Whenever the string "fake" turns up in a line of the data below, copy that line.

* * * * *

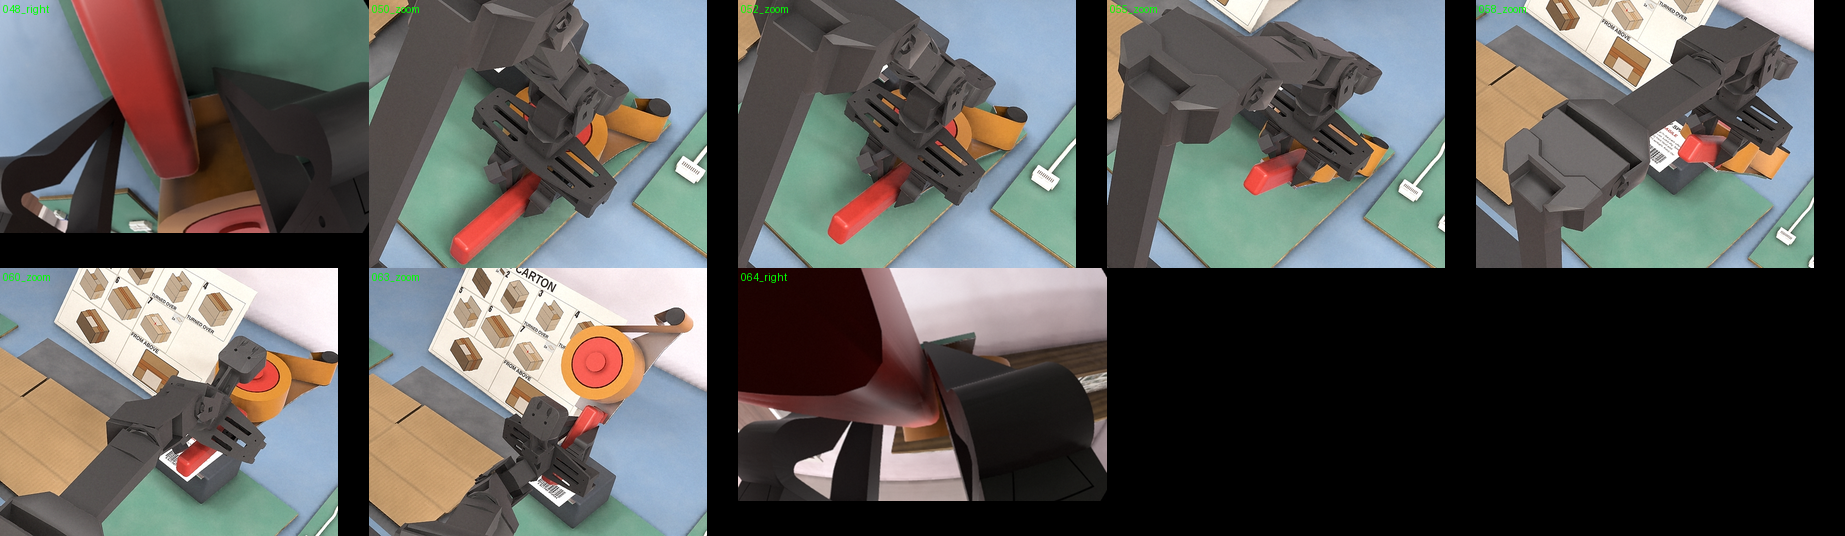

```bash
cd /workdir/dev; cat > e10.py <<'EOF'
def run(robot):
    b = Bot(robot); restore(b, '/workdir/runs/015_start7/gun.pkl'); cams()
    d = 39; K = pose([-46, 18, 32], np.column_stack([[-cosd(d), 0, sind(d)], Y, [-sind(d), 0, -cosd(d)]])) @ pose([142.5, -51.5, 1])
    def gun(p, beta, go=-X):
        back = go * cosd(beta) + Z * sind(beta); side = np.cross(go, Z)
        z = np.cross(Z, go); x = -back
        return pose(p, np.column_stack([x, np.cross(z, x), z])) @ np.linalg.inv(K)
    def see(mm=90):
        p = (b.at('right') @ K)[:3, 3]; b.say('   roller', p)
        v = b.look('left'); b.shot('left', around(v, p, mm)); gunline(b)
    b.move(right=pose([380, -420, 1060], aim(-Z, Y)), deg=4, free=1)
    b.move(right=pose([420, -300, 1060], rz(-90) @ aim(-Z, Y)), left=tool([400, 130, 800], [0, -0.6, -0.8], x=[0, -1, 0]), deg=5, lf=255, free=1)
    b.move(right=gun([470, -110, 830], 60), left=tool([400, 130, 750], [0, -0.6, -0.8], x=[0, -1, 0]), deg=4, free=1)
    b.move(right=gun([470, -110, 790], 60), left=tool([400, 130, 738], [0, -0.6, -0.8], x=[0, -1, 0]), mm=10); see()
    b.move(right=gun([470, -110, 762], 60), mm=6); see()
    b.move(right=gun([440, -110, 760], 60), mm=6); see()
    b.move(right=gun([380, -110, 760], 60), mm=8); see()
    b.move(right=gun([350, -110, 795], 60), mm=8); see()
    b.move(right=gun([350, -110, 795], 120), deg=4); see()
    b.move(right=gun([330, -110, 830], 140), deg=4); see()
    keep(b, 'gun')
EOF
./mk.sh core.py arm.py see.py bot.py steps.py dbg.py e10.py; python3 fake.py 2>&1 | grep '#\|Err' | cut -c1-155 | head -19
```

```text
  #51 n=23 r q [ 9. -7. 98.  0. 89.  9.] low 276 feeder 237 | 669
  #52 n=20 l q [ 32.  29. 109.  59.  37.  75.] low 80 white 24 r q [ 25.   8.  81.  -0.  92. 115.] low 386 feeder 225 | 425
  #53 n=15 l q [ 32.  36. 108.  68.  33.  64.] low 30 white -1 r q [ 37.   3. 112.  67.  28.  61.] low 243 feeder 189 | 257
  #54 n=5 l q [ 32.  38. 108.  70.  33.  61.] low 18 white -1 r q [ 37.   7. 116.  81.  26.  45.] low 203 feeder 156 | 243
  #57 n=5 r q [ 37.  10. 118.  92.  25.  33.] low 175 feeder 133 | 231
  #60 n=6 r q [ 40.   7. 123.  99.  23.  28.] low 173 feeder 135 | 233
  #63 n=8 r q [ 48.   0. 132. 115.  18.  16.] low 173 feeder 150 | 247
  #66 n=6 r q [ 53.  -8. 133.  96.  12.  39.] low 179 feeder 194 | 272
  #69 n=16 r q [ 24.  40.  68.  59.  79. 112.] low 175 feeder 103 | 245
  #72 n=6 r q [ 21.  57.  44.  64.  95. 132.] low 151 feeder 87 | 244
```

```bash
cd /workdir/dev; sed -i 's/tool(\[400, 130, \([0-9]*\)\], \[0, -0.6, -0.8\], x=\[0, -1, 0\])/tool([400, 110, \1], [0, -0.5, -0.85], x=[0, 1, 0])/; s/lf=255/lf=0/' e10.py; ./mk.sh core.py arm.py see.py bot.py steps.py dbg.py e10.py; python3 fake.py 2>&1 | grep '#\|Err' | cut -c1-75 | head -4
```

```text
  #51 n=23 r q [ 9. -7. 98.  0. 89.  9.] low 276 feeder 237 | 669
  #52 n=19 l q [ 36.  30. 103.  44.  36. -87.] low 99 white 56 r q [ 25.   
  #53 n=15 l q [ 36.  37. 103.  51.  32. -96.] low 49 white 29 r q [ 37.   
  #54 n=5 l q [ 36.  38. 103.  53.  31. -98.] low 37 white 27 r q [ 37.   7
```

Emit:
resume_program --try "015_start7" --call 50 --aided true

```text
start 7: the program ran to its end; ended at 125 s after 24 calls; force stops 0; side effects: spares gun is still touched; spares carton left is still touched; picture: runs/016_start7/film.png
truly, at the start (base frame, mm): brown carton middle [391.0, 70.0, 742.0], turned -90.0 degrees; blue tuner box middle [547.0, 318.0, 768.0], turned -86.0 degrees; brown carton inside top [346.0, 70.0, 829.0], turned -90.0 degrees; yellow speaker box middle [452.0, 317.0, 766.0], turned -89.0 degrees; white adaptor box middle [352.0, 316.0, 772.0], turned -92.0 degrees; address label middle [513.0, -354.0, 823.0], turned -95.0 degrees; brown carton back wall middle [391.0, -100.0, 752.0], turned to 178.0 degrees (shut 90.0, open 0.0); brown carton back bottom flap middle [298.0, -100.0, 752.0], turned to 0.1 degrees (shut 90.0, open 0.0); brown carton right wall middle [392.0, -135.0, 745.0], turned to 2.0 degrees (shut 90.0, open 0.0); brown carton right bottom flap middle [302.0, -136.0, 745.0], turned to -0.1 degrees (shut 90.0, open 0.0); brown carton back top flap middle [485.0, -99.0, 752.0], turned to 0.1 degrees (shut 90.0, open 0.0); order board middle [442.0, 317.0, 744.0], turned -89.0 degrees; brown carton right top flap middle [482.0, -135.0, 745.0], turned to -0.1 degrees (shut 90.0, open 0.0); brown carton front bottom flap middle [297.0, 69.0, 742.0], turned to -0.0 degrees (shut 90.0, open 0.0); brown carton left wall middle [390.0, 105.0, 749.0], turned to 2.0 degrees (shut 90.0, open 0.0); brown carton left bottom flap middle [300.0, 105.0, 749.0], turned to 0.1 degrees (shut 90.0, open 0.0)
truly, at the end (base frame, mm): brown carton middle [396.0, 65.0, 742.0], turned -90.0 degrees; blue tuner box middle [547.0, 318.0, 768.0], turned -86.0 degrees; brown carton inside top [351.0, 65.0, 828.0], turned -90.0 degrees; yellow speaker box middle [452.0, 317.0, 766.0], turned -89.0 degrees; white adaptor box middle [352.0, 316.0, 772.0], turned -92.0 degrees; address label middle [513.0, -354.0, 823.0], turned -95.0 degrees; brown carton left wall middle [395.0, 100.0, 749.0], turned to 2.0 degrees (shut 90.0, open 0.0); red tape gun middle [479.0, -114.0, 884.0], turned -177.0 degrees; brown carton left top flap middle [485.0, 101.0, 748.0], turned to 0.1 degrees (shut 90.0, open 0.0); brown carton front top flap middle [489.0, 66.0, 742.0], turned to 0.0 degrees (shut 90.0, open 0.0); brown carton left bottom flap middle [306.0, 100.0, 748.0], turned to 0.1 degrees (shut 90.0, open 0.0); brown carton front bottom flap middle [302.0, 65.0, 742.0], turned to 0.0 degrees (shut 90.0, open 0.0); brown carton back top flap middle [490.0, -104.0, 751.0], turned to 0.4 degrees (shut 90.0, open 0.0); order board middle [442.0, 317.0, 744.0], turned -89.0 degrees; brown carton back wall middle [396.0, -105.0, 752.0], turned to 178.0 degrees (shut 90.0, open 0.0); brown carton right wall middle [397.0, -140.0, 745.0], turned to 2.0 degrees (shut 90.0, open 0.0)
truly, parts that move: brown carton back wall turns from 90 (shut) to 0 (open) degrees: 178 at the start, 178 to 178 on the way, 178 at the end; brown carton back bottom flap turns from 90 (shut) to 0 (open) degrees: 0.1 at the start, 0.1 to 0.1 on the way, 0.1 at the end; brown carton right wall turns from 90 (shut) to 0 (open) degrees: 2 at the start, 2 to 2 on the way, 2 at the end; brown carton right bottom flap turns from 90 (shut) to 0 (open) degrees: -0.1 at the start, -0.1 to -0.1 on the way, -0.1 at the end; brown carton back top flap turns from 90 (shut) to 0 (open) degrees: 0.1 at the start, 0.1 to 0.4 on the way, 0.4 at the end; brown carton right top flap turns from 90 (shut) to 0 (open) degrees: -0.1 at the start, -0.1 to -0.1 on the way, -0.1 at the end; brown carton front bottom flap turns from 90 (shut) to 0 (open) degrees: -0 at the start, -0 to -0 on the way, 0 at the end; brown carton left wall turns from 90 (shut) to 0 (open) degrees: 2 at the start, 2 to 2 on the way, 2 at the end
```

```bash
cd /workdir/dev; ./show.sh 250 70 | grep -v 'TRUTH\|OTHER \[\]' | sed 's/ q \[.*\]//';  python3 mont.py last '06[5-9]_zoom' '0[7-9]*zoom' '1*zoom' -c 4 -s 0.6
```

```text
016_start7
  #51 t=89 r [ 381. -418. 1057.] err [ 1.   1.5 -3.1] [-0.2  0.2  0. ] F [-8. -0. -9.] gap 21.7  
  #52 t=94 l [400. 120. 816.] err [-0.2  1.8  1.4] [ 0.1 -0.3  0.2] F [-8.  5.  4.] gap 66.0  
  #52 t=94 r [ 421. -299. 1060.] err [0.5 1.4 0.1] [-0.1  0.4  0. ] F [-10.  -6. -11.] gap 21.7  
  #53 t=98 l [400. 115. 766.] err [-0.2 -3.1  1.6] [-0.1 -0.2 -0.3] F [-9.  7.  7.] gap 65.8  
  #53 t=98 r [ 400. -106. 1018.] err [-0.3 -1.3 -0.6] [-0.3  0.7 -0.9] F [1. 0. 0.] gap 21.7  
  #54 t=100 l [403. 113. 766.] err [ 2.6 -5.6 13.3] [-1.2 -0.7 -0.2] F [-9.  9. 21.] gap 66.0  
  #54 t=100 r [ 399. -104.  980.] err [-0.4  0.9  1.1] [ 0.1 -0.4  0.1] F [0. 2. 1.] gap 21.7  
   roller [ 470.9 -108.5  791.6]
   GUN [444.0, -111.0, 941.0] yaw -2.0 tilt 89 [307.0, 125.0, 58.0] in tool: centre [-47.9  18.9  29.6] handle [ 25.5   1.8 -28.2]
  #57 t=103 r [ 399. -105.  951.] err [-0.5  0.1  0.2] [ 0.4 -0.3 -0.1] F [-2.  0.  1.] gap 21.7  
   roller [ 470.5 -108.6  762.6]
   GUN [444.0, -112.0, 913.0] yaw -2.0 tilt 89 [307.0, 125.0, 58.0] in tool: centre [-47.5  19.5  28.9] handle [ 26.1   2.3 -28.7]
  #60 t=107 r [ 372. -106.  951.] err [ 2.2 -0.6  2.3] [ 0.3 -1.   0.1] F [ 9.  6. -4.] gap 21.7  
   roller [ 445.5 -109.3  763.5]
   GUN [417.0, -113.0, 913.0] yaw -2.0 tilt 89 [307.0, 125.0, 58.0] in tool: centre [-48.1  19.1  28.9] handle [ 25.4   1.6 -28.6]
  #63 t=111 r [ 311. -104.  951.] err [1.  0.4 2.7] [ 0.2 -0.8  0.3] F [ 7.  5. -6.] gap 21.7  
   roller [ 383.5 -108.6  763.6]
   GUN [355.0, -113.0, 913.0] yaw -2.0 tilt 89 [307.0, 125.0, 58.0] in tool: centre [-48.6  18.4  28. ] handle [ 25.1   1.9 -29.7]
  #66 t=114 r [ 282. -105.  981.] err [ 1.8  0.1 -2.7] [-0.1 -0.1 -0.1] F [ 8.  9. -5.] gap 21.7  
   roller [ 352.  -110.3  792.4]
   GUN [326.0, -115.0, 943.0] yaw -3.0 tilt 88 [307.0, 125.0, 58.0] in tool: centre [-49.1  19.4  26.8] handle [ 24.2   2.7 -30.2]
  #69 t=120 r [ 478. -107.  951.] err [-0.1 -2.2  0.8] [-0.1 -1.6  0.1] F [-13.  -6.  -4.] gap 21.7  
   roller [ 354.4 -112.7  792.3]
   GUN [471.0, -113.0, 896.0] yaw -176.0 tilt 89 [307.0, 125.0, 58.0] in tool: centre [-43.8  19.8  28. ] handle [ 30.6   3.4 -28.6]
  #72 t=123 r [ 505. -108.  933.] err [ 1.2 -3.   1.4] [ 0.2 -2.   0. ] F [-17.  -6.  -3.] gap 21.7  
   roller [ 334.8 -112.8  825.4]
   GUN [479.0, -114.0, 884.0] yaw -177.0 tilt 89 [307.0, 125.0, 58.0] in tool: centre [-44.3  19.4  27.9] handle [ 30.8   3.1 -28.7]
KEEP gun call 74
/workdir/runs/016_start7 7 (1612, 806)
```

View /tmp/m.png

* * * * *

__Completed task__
./mk.sh core.py arm.py see.py bot.py steps.py dbg.py e10.py; python3 fake.py 2>&1 | grep '#\|Err' | cut -c1-155 | head -19
cd /workdir/dev; sed -i 's/tool(\[400, 130, \([0-9]*\)\], \[0, -0.6, -0.8\], x=\[0, -1, 0\])/tool([400, 110, \1], [0, -0.5, -0.85], x=[0, 1, 0])/; s/lf=255/lf=0/' e10.py; ./mk.sh core.py arm.py see.py bot.py steps.py dbg.py e10.py; python3 fake.py 2>&1 | grep '#\|Err' | cut -c1-75 | head -4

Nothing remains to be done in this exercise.